Dublin Castle Tunnel found

Dublin Castle Tunnel found

2 Feb 1961

DOES some of Dublin’s heaviest traffic run across a seven-foot high tunnel only a few feet beneath the road surface? This startling question is being asked following the discovery of a section of “forgotten” tunnel in the Upper Yard of Dublin Castle.

Workmen probing for rock level just inside the Cork Hill entrance to the Castle this week came across the tunnel at a depth of only about two feet. It was about seven feet high, nine feet wide and bricked up at each end. The tunnel was roofed over with brick and a gas main had been laid over it without it being discovered. Mr. L. Miller, of Cementation Co. (Ireland), Ltd., where employees found the “lost tunnel,” told an IRISH PRESS reporter: ” I’m told that, when Cork Hill was being resurfaced, bricks like those roofing the tunnel were found under the setts, so it is quite likely that it runs right across the street.”

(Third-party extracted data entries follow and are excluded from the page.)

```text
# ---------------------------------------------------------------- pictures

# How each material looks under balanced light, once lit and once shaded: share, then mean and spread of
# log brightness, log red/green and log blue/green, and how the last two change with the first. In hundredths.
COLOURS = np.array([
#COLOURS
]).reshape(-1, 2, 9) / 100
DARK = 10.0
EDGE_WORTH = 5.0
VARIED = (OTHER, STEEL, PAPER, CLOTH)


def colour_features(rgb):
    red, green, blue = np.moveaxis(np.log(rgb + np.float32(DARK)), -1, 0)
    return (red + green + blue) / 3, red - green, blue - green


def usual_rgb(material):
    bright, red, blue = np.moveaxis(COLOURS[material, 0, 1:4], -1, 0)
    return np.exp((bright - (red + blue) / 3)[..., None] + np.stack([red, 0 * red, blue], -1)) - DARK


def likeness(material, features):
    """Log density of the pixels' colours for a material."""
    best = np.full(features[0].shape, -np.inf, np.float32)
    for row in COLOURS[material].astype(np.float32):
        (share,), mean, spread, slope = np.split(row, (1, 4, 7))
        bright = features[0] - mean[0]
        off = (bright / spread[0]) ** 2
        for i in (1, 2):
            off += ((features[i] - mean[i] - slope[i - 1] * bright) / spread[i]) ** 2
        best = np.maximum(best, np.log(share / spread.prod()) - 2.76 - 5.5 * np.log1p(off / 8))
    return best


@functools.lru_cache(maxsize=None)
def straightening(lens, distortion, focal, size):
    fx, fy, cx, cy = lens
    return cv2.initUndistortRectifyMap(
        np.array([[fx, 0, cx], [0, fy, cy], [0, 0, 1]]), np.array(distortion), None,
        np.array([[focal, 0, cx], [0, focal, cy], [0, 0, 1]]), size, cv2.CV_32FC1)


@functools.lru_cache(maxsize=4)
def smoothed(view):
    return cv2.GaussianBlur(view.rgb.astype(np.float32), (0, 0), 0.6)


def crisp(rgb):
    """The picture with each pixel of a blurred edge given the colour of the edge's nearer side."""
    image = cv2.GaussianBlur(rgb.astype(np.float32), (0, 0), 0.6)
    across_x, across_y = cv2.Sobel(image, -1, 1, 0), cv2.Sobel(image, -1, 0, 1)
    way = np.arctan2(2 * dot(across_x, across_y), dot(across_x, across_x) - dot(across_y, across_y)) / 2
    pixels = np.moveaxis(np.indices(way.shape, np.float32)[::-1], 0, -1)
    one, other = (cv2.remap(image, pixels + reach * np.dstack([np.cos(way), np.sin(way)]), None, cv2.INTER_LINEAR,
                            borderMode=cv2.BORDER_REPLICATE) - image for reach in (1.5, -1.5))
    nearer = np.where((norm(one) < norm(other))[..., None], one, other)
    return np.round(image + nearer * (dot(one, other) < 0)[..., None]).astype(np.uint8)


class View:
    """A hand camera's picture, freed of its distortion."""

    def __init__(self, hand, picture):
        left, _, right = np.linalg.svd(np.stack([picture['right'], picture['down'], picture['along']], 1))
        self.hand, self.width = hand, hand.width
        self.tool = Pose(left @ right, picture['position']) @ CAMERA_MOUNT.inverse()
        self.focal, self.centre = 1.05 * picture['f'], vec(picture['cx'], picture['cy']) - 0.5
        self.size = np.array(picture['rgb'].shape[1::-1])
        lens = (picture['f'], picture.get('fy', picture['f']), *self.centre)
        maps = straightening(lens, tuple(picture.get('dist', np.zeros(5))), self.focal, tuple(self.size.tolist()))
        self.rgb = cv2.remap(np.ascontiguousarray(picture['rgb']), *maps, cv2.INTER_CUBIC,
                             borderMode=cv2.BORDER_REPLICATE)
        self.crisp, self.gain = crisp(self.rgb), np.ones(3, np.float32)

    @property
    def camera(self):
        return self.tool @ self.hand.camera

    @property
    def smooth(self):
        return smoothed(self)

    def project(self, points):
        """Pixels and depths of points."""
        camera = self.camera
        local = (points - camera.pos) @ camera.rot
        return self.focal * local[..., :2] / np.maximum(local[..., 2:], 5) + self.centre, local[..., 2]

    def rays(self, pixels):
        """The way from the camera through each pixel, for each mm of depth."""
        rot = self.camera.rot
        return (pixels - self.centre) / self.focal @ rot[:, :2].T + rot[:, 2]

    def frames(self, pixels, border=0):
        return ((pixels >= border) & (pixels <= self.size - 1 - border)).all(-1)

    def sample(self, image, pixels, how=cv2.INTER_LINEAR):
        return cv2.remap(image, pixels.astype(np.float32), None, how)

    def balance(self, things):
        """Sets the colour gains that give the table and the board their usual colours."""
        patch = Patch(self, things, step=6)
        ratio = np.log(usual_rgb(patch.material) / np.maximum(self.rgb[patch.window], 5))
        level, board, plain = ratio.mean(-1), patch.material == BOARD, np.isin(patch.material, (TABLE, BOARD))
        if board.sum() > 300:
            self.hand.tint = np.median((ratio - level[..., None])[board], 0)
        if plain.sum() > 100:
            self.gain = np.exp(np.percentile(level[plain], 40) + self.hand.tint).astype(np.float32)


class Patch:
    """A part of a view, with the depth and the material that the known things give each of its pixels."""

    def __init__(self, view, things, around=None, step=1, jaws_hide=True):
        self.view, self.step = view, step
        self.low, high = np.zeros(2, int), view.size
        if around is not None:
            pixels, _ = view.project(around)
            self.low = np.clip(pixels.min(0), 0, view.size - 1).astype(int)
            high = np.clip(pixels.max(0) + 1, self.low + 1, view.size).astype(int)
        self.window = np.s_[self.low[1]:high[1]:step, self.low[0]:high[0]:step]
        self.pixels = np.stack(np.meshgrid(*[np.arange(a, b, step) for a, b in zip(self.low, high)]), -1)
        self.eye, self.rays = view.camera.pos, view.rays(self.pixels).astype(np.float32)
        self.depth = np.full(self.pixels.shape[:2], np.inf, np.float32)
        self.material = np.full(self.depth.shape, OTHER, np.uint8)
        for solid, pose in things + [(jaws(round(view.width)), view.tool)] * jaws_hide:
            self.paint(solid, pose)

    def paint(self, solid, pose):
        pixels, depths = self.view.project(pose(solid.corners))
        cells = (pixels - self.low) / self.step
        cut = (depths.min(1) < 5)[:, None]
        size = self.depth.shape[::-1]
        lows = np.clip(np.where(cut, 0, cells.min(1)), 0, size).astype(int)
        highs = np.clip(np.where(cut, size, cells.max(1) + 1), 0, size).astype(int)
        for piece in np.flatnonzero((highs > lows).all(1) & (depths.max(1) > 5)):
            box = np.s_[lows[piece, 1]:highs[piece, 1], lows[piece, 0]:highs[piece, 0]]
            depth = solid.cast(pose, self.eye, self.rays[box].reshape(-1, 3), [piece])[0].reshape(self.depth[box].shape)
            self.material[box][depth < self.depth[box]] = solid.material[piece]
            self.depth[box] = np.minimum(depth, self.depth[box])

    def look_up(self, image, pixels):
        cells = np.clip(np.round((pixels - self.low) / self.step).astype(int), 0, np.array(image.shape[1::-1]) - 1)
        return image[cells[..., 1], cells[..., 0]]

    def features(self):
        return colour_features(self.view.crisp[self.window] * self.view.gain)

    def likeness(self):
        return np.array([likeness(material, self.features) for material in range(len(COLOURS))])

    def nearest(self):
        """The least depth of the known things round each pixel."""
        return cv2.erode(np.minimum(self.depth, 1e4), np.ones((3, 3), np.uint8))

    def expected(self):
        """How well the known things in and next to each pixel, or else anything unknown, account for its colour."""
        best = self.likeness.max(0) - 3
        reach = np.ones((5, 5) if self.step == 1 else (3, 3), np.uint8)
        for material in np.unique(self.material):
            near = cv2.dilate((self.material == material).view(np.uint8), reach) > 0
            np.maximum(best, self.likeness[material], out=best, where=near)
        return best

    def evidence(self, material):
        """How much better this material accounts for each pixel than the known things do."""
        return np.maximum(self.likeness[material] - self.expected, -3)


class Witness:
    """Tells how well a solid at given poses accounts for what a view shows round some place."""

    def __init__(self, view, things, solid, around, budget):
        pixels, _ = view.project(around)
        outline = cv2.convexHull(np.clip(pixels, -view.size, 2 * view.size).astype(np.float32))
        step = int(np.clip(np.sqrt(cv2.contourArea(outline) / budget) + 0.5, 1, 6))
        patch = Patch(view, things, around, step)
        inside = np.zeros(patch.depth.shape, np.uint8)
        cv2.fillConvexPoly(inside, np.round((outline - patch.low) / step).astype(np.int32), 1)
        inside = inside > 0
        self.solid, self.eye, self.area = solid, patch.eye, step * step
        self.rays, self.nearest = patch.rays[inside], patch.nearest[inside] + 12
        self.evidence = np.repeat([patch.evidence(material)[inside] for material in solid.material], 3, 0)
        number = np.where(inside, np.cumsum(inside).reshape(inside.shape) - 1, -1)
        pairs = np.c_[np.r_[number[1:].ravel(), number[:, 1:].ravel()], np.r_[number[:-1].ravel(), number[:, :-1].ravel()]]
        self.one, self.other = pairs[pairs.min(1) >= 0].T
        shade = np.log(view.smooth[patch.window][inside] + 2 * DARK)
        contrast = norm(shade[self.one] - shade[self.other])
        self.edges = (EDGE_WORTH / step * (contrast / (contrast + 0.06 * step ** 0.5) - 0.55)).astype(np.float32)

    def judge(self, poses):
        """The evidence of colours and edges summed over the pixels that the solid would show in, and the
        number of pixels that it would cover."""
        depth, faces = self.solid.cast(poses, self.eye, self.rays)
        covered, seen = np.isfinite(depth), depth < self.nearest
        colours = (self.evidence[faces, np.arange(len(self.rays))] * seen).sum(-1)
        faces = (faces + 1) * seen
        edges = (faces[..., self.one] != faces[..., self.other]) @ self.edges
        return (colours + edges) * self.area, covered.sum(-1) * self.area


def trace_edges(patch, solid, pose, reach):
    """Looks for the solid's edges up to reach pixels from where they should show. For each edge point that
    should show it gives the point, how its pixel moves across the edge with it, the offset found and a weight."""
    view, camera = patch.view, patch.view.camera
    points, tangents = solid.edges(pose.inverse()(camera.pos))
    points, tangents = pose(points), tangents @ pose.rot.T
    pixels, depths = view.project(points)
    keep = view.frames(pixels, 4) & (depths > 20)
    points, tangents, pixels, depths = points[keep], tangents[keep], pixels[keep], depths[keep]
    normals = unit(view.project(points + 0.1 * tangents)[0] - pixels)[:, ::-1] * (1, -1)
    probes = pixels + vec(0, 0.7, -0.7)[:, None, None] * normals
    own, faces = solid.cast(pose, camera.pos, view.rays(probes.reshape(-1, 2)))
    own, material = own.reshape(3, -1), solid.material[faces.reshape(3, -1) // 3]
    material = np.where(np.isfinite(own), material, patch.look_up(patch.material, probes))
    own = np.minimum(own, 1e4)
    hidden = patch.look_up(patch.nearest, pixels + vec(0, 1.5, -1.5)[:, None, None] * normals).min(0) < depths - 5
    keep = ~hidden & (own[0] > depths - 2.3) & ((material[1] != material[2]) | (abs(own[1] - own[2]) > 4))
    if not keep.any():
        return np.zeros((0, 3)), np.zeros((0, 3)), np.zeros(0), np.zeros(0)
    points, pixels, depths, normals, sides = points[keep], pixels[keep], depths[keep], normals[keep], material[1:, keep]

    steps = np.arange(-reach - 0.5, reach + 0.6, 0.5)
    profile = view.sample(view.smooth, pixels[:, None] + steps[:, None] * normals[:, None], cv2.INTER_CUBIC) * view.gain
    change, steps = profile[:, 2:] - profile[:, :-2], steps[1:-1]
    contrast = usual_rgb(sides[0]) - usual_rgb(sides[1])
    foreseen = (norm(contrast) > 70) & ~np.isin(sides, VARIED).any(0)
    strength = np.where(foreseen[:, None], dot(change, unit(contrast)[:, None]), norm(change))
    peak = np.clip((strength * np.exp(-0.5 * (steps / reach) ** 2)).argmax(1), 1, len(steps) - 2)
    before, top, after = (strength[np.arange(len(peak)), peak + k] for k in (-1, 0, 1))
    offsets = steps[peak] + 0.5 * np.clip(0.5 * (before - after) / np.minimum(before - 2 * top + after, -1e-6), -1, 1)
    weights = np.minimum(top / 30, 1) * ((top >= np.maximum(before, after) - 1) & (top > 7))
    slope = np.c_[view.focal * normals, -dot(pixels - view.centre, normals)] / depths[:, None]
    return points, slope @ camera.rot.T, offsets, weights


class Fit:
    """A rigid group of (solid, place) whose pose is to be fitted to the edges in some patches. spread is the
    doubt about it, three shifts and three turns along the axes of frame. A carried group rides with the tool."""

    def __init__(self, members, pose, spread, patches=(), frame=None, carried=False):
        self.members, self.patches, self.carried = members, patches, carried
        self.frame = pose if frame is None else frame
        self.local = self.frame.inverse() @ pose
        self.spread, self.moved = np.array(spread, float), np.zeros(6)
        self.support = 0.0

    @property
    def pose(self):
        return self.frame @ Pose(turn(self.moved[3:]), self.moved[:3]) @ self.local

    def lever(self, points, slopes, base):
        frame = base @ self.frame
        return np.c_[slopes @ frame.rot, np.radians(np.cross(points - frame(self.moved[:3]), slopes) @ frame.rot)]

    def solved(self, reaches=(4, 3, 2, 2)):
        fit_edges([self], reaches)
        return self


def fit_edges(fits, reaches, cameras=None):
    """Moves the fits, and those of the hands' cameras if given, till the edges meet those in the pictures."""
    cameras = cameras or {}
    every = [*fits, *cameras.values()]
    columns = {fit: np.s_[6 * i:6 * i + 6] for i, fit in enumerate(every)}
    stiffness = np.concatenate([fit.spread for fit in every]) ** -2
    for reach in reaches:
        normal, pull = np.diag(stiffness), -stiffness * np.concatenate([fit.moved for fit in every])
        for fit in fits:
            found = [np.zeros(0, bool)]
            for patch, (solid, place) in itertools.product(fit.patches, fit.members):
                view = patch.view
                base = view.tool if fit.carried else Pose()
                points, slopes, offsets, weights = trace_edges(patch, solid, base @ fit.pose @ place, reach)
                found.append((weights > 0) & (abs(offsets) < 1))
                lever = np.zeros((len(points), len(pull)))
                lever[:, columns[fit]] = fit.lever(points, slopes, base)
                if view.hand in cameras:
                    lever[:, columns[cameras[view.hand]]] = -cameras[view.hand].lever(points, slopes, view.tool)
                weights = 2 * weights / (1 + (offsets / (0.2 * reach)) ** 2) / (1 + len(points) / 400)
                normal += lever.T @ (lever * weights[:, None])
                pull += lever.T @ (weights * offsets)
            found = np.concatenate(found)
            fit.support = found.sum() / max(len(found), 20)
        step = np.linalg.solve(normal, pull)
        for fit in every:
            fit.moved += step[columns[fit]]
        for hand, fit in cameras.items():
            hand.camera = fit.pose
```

He added: “I believe that a number of such tunnels have been found in the past, like this one, unmarked on Castle plans. There is’ a theory that, at one time, the Castle was surrounded by a moat supplied from the underground River Poddle. Perhaps this tunnel was part of the exit for the water.”

Engineers probe

Board of Works engineers are to investigate the surface oi the Dublin Castle yards to see if the uncovered tunnel is an isolated instance or one of a series, perhaps linking with forgotten dungeons and vaults. Traffic passes over the tunnel area and workmen have filled it in. A spokesman for C.I.E., which daily runs dozens of buses along Cork Hill, said: “The road surface has been surfaced and resurfaced countless times in the past and no tunnel has ever been, found. I am sure that, at some time, Corporation engineers would have come across it; when the street was made, its foundations must have been probed. In any case, if there was such a tunnel, surely it would have caved in long ago.” Vindication note: The most puzzling aspect of the tunnel find was the presence of five tons of the best coal. Then older Castle employees recalled that, some years ago, a coal company employee found himself in trouble when a load of coal he was to deliver was missing. The man claimed he had dumped it down a coal-hole and, at that time, there must have been a manhole leading to the tunnel, which he mistook for the coal cellar.